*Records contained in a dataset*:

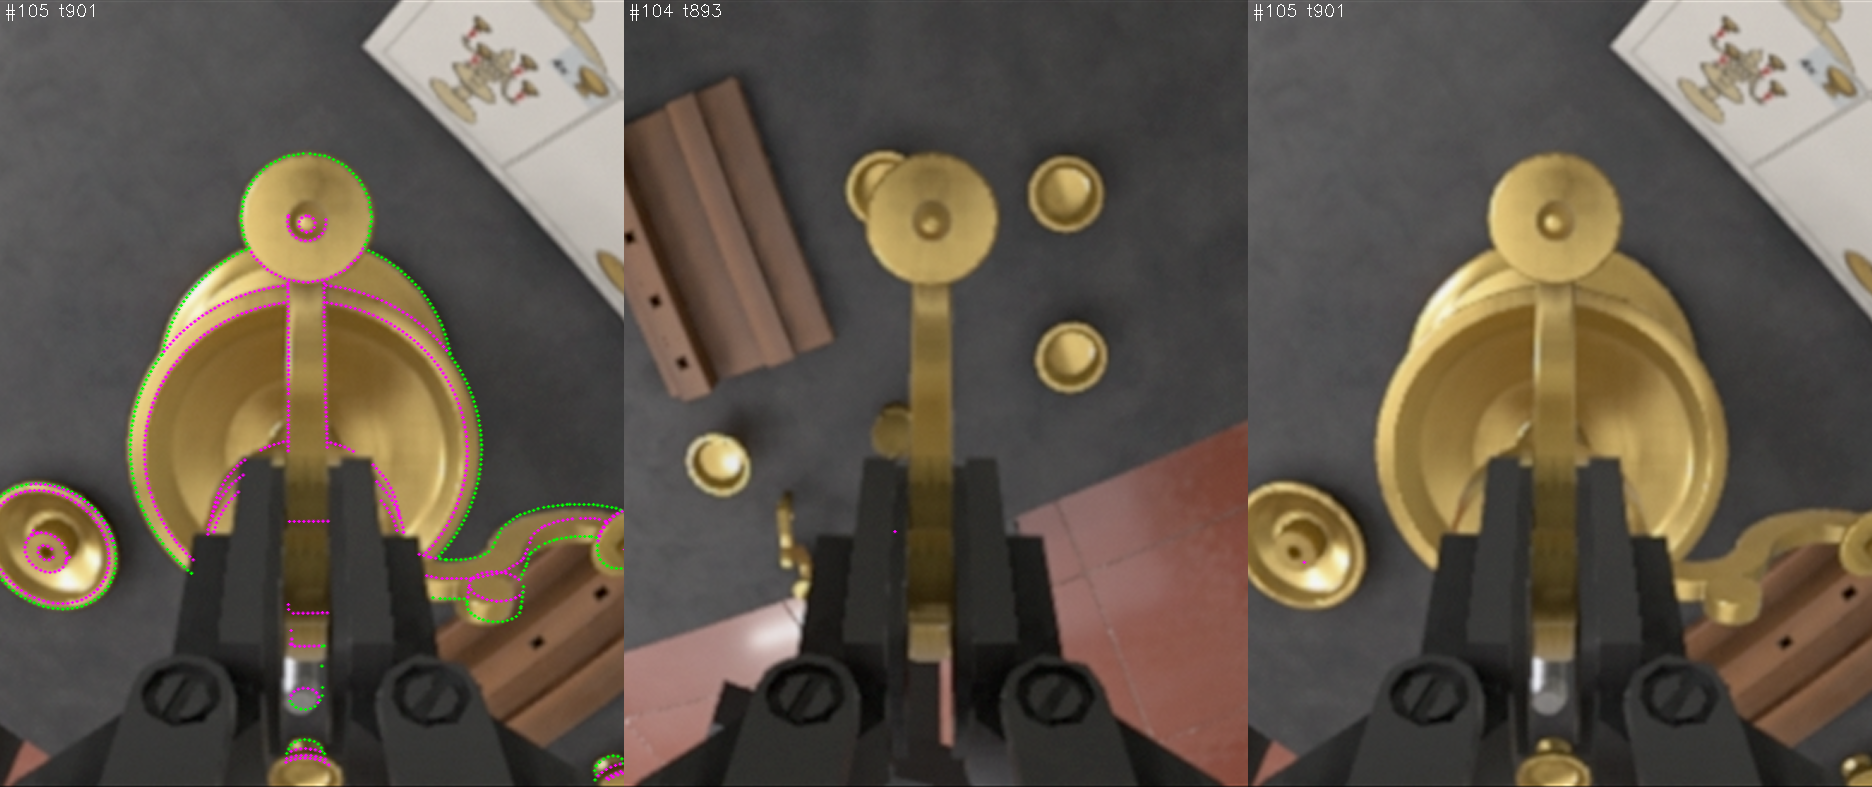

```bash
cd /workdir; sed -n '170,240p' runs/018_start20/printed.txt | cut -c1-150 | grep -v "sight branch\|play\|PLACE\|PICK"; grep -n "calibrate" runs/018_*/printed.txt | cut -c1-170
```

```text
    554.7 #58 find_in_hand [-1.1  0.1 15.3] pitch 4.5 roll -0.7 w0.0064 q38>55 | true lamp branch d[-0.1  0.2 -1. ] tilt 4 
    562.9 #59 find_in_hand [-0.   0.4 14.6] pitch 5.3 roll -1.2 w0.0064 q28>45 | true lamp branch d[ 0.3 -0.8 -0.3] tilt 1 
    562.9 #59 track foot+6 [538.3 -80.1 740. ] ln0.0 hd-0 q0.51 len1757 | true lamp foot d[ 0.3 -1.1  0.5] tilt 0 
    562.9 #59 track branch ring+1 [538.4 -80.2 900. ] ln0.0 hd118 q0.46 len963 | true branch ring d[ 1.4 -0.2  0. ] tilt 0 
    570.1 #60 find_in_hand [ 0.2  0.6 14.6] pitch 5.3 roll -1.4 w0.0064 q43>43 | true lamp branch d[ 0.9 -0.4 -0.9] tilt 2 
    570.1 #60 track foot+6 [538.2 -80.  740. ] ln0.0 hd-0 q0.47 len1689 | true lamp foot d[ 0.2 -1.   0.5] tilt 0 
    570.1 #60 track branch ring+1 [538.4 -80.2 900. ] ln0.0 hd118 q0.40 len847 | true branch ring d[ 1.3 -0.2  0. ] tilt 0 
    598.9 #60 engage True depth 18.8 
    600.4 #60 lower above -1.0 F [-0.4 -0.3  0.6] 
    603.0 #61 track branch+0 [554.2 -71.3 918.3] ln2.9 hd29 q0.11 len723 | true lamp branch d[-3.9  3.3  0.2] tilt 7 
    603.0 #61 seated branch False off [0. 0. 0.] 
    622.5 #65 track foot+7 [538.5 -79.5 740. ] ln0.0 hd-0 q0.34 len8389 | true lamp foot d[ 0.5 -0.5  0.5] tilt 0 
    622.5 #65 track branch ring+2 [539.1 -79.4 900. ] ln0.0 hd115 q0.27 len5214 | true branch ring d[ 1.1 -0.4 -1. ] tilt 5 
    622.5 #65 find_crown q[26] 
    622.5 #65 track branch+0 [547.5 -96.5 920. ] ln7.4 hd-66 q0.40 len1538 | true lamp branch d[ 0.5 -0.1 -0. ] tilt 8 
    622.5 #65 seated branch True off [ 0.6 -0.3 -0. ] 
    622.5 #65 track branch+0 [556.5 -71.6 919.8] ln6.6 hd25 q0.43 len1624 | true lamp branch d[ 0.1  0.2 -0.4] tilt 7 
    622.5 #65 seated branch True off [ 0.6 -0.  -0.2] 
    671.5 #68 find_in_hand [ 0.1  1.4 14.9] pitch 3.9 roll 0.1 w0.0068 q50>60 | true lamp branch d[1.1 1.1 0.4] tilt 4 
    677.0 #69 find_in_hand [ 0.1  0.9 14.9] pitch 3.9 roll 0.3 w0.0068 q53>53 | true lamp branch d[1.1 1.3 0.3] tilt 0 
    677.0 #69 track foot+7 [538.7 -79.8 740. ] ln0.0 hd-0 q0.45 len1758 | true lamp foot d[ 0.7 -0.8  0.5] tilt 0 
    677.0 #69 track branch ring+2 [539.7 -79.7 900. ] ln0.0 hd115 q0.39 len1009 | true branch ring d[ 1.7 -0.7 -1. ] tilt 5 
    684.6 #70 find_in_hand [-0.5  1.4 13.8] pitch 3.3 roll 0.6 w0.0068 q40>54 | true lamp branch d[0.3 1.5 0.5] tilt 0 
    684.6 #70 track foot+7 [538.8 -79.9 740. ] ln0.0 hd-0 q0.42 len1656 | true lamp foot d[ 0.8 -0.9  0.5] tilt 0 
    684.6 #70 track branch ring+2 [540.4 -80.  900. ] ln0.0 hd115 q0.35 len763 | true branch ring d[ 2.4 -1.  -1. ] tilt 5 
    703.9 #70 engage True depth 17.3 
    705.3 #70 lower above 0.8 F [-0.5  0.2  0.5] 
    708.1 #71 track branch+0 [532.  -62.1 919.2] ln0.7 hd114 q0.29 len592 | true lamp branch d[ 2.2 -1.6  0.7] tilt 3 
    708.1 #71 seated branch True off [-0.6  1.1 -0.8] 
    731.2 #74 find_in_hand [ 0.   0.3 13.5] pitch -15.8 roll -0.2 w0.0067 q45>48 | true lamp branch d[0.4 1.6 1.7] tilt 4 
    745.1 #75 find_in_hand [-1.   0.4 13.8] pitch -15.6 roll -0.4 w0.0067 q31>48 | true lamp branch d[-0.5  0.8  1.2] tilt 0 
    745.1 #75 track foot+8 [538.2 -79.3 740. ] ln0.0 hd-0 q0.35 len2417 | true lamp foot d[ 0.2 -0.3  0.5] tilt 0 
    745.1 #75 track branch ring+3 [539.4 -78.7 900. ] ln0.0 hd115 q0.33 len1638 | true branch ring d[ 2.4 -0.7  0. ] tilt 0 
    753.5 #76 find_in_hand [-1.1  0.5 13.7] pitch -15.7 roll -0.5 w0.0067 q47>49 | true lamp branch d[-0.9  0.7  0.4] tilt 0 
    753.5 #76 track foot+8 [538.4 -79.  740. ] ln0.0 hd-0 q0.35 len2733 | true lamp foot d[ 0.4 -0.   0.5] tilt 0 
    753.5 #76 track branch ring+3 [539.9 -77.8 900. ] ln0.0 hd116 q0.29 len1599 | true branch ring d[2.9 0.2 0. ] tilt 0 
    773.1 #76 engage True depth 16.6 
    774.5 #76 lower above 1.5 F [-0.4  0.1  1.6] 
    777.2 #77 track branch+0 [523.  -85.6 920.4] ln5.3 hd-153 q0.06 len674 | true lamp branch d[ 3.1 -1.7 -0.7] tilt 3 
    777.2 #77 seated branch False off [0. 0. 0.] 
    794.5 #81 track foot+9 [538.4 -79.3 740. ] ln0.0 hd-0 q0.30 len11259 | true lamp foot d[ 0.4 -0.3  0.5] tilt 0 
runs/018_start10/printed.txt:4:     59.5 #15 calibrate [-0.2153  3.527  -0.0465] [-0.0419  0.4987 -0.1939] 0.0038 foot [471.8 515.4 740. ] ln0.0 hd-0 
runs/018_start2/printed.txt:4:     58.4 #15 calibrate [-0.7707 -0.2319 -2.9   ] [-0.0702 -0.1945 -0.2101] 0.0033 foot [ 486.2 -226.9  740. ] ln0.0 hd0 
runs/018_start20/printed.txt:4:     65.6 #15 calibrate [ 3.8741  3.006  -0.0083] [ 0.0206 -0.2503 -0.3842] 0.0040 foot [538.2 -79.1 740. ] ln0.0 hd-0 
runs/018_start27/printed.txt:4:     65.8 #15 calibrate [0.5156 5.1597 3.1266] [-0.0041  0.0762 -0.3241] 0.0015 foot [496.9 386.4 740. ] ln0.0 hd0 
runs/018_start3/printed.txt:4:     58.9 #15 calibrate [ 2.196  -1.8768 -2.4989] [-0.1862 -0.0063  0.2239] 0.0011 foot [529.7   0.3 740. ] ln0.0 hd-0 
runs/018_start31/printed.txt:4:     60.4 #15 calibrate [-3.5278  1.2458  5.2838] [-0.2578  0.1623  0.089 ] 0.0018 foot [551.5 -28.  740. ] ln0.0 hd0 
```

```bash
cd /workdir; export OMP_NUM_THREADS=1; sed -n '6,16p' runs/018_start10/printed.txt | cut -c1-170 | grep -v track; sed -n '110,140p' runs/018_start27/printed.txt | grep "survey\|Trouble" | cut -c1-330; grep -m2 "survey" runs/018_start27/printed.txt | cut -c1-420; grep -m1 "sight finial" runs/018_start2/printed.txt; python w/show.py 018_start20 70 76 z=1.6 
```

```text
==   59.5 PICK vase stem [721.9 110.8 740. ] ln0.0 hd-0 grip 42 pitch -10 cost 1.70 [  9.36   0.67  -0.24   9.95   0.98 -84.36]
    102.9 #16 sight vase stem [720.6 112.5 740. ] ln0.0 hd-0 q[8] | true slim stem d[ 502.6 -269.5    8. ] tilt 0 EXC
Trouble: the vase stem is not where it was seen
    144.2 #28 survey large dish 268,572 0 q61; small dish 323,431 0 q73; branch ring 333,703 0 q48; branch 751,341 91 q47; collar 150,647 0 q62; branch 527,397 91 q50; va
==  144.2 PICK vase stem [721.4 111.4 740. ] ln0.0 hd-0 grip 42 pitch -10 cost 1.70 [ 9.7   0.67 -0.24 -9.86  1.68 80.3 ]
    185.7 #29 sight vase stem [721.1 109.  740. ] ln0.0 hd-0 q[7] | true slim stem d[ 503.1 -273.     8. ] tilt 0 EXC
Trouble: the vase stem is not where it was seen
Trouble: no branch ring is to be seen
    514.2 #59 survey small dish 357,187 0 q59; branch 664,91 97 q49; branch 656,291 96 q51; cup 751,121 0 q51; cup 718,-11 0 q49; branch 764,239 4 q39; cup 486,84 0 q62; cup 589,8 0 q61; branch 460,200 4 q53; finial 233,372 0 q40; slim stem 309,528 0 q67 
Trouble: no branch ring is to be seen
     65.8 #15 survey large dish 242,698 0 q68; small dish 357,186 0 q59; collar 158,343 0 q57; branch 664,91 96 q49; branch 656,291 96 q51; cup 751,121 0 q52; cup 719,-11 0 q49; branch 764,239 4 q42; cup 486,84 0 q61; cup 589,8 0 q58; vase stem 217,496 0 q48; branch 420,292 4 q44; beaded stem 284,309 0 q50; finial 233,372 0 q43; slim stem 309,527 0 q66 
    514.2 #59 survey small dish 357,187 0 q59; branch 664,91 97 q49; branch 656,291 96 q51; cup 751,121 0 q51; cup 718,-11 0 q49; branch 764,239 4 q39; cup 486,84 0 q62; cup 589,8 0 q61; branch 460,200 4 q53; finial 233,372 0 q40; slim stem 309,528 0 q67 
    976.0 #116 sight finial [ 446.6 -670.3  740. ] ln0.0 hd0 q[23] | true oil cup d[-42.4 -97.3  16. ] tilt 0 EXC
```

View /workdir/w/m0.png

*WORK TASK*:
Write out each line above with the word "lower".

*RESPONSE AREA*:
    600.4 #60 lower above -1.0 F [-0.4 -0.3  0.6] 
    705.3 #70 lower above 0.8 F [-0.5  0.2  0.5] 
    774.5 #76 lower above 1.5 F [-0.4  0.1  1.6] 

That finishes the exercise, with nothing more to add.